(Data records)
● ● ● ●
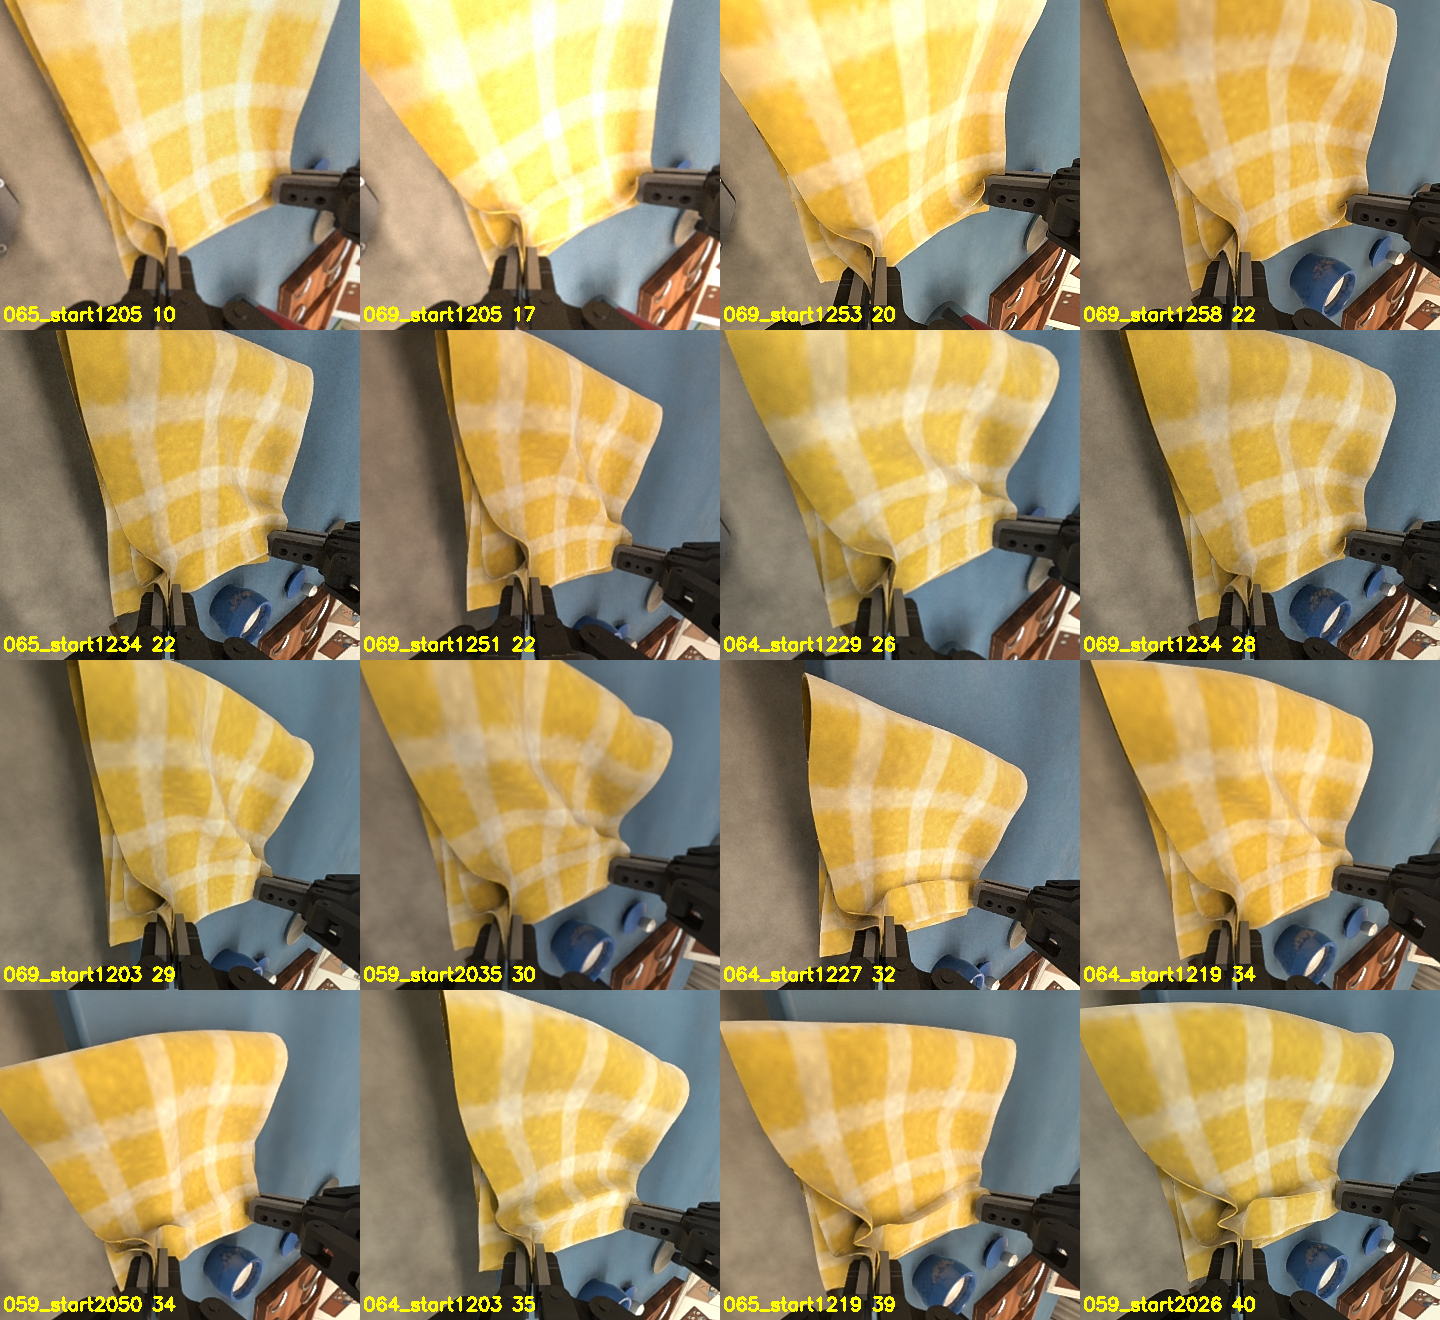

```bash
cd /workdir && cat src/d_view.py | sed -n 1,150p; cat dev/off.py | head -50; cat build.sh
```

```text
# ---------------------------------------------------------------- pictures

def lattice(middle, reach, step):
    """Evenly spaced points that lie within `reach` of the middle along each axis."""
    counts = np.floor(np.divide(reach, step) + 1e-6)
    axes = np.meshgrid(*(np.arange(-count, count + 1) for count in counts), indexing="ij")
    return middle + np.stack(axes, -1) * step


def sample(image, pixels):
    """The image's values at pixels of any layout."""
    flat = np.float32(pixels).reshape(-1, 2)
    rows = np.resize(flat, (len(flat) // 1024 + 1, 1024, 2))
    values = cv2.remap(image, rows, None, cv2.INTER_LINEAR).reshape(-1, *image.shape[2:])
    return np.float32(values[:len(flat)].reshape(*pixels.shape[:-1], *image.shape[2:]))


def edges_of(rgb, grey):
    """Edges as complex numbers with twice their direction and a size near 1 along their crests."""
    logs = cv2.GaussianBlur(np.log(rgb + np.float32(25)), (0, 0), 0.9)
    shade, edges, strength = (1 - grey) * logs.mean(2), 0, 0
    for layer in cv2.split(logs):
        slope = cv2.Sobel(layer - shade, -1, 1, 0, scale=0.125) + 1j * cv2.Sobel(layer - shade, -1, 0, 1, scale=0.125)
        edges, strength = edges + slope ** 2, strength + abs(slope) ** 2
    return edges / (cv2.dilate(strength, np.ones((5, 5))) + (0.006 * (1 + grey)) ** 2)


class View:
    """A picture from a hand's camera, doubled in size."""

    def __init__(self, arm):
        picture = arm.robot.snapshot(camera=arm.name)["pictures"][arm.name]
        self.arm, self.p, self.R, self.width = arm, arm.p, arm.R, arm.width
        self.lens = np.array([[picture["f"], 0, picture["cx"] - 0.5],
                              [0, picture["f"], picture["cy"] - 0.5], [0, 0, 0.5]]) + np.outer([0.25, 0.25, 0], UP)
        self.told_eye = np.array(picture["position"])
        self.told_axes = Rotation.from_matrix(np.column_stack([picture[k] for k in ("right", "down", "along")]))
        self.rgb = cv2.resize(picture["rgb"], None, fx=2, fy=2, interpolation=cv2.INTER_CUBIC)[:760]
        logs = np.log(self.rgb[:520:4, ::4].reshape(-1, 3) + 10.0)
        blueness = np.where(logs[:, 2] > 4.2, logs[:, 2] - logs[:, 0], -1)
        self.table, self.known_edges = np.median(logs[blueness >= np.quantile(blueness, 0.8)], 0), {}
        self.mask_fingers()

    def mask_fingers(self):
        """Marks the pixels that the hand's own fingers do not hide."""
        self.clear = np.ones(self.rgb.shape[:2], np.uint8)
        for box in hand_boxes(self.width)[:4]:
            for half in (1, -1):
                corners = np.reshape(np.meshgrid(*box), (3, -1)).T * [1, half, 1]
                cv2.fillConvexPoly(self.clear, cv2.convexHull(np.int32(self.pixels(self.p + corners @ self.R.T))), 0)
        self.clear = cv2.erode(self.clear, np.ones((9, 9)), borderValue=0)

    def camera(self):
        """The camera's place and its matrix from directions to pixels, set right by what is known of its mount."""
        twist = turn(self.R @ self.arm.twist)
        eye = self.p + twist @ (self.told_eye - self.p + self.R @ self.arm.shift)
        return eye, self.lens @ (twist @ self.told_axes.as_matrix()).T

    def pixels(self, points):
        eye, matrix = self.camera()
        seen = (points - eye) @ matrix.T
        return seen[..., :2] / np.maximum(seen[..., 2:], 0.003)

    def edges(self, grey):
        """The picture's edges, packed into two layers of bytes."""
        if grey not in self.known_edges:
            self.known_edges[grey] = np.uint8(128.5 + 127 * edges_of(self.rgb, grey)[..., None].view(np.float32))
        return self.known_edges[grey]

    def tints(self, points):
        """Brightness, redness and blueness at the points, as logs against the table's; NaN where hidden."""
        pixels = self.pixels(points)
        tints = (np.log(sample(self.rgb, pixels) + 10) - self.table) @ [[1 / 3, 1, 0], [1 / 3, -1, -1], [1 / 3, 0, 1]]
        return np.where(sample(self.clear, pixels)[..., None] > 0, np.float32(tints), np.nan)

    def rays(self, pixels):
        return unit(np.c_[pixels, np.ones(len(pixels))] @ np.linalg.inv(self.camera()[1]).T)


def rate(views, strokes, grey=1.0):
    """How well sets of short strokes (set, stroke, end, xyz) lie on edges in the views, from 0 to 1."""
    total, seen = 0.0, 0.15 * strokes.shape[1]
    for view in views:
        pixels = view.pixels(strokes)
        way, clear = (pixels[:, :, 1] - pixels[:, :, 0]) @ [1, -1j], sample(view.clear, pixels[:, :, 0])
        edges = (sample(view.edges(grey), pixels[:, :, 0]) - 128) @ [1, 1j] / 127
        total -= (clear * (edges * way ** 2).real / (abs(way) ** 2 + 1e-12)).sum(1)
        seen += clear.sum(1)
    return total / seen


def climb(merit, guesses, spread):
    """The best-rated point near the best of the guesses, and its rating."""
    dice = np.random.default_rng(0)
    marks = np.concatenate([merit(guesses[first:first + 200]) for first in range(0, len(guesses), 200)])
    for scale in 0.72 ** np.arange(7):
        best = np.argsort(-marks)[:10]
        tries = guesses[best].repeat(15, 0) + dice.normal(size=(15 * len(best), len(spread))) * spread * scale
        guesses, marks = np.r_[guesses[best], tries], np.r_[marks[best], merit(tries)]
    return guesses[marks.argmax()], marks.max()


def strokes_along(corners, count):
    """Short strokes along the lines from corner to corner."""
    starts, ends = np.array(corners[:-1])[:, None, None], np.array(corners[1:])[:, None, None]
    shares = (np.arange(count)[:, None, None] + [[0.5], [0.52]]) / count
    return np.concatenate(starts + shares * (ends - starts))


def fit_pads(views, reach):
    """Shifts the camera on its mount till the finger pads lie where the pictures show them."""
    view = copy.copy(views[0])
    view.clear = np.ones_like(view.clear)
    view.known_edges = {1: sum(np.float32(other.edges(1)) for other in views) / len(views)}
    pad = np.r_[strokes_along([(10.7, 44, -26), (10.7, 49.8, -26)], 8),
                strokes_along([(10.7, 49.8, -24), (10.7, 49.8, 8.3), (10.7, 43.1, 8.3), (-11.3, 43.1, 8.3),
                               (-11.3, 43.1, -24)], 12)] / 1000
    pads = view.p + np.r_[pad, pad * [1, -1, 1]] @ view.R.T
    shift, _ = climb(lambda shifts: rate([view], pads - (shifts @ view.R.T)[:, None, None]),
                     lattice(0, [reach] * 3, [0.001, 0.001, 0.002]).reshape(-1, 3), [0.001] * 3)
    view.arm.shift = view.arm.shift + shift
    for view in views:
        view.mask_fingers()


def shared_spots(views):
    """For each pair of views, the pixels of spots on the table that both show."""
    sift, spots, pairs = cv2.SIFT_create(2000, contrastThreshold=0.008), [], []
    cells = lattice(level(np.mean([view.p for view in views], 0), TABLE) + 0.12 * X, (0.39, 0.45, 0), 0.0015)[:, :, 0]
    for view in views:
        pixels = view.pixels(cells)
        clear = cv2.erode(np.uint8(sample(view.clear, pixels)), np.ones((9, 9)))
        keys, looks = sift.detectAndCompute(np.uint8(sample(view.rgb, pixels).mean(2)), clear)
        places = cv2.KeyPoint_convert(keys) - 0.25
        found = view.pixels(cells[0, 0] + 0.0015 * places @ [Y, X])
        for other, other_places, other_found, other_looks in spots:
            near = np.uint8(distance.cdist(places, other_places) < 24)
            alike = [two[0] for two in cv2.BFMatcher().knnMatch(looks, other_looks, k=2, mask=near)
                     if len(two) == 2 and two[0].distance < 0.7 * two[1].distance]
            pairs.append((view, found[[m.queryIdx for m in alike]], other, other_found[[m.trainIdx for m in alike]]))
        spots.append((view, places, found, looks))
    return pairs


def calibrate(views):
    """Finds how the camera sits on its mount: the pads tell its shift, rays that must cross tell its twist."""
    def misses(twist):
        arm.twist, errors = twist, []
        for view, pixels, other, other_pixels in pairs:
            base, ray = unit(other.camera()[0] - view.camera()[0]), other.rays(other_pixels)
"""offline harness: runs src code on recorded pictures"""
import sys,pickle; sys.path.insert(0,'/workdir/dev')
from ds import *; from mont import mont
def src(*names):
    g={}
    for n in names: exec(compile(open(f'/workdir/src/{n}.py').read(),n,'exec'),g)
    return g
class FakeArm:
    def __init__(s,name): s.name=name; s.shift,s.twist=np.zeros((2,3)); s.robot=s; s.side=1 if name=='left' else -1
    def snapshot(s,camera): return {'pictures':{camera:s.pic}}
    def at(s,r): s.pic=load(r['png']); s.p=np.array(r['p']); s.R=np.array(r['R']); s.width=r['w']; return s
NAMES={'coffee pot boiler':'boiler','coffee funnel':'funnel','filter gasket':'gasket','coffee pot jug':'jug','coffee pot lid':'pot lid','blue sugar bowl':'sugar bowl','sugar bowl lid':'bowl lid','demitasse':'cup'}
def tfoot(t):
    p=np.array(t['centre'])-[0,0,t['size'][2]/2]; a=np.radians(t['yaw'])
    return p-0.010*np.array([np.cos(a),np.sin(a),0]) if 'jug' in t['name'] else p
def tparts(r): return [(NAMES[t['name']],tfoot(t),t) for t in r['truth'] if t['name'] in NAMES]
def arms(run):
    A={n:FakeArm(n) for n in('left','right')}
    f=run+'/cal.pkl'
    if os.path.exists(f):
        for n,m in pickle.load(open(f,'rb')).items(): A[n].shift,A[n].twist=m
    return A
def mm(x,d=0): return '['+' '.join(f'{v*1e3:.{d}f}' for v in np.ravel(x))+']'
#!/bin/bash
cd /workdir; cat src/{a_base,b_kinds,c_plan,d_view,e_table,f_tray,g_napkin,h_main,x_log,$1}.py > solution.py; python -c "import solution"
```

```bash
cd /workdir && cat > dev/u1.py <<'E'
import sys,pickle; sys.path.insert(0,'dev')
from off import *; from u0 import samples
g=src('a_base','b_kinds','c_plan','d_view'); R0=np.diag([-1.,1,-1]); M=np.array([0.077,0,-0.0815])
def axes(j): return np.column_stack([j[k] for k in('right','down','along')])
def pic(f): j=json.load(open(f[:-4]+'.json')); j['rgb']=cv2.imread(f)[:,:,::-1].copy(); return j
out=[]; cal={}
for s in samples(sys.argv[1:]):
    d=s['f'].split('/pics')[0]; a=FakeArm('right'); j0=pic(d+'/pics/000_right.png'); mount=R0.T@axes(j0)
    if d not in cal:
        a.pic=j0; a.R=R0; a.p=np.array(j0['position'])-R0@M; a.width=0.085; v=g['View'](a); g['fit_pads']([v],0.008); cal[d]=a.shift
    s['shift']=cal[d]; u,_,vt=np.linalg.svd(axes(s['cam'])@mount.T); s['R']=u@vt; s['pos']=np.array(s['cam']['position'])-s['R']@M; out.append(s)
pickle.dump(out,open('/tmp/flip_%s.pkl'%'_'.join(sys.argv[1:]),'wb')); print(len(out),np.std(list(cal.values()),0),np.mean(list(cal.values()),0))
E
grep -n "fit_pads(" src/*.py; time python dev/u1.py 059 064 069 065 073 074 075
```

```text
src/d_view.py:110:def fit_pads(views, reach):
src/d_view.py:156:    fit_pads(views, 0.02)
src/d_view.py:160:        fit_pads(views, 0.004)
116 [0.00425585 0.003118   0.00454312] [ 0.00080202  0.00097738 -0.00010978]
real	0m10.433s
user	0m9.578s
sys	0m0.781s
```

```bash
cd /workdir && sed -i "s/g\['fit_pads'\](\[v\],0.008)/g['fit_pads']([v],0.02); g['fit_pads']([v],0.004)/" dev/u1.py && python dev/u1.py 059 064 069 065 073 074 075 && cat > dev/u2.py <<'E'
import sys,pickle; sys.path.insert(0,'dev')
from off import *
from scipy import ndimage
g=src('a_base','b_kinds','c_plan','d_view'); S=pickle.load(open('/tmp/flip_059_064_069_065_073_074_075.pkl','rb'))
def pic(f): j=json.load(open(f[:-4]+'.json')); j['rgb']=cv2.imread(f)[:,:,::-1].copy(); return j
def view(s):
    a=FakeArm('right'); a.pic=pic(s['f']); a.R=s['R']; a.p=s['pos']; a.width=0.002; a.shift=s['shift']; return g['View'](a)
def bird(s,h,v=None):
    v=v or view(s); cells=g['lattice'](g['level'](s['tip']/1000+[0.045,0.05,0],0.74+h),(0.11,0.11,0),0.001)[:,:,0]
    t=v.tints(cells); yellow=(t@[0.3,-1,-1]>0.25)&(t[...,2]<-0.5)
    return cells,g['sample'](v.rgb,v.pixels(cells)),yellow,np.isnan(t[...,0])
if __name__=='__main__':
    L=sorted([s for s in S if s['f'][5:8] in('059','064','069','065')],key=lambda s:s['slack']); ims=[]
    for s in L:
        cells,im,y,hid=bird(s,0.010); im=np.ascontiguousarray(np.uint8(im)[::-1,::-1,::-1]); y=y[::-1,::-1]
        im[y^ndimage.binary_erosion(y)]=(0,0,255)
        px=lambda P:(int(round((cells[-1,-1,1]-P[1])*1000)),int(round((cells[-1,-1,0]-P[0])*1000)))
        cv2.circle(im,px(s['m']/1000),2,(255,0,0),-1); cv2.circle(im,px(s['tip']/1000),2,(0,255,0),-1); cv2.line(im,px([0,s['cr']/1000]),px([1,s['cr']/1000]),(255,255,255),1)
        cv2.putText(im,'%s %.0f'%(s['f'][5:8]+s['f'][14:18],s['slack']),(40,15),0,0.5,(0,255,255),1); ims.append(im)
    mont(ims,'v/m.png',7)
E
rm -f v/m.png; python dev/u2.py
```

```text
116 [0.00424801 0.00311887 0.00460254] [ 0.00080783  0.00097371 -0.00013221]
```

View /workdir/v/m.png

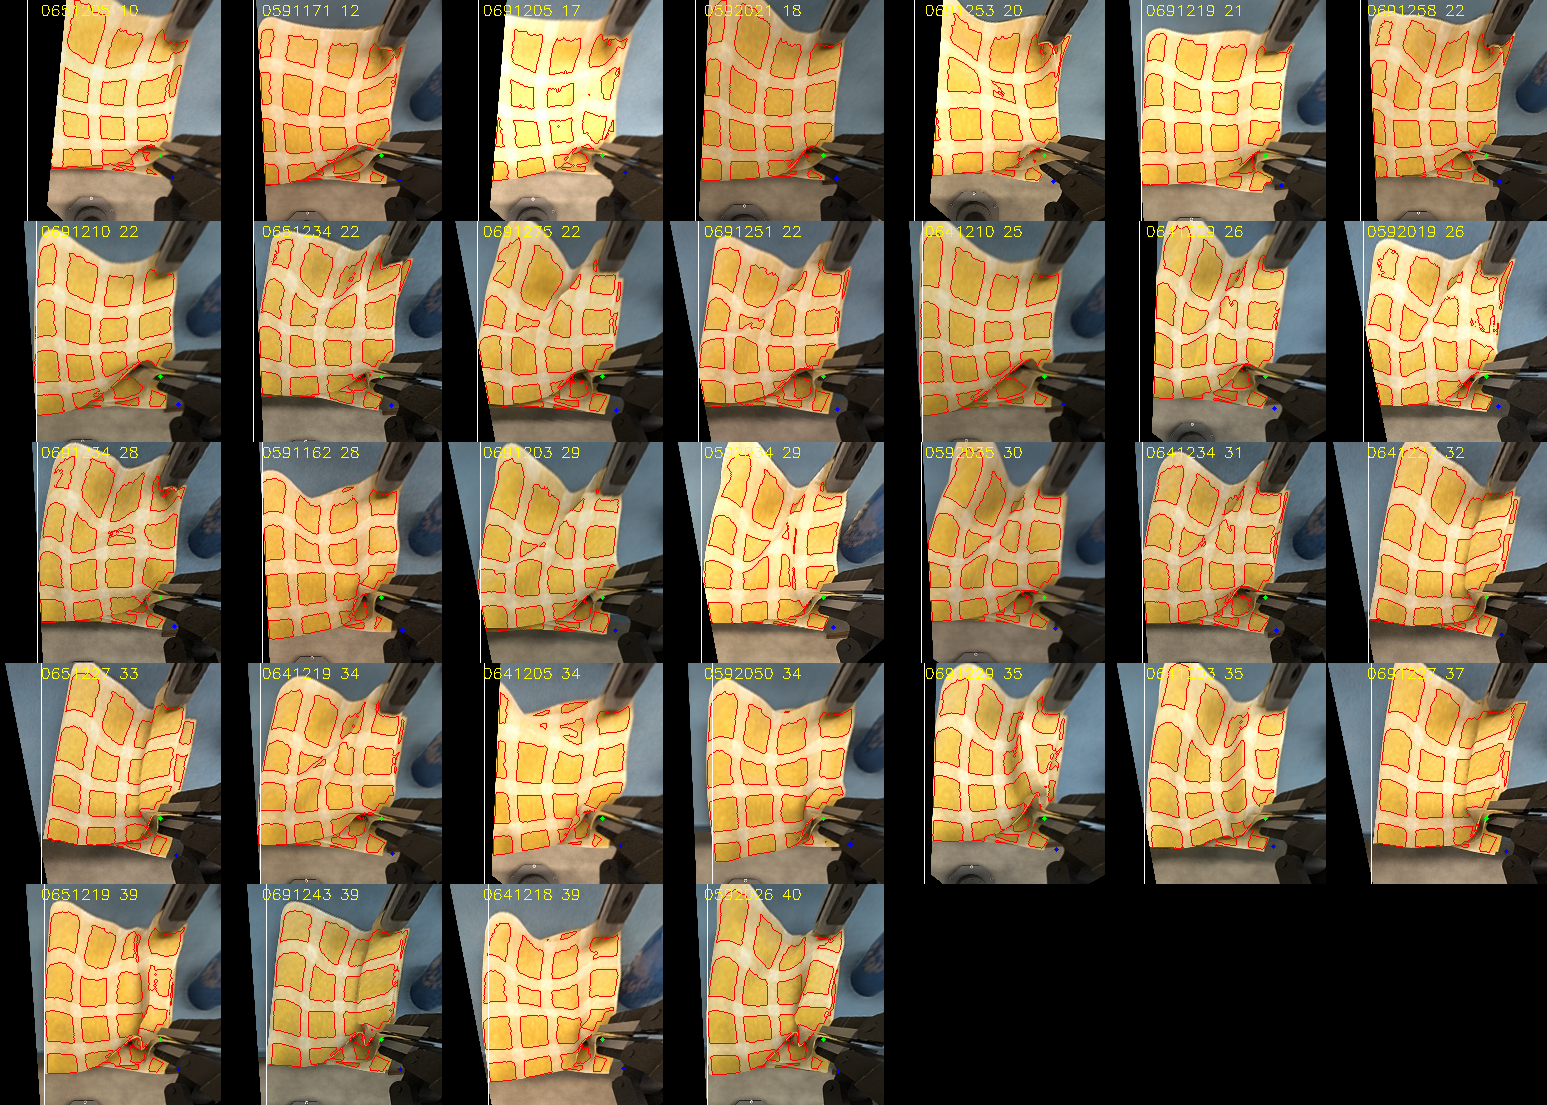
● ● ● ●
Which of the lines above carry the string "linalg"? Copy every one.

        return unit(np.c_[pixels, np.ones(len(pixels))] @ np.linalg.inv(self.camera()[1]).T)
    s['shift']=cal[d]; u,_,vt=np.linalg.svd(axes(s['cam'])@mount.T); s['R']=u@vt; s['pos']=np.array(s['cam']['position'])-s['R']@M; out.append(s)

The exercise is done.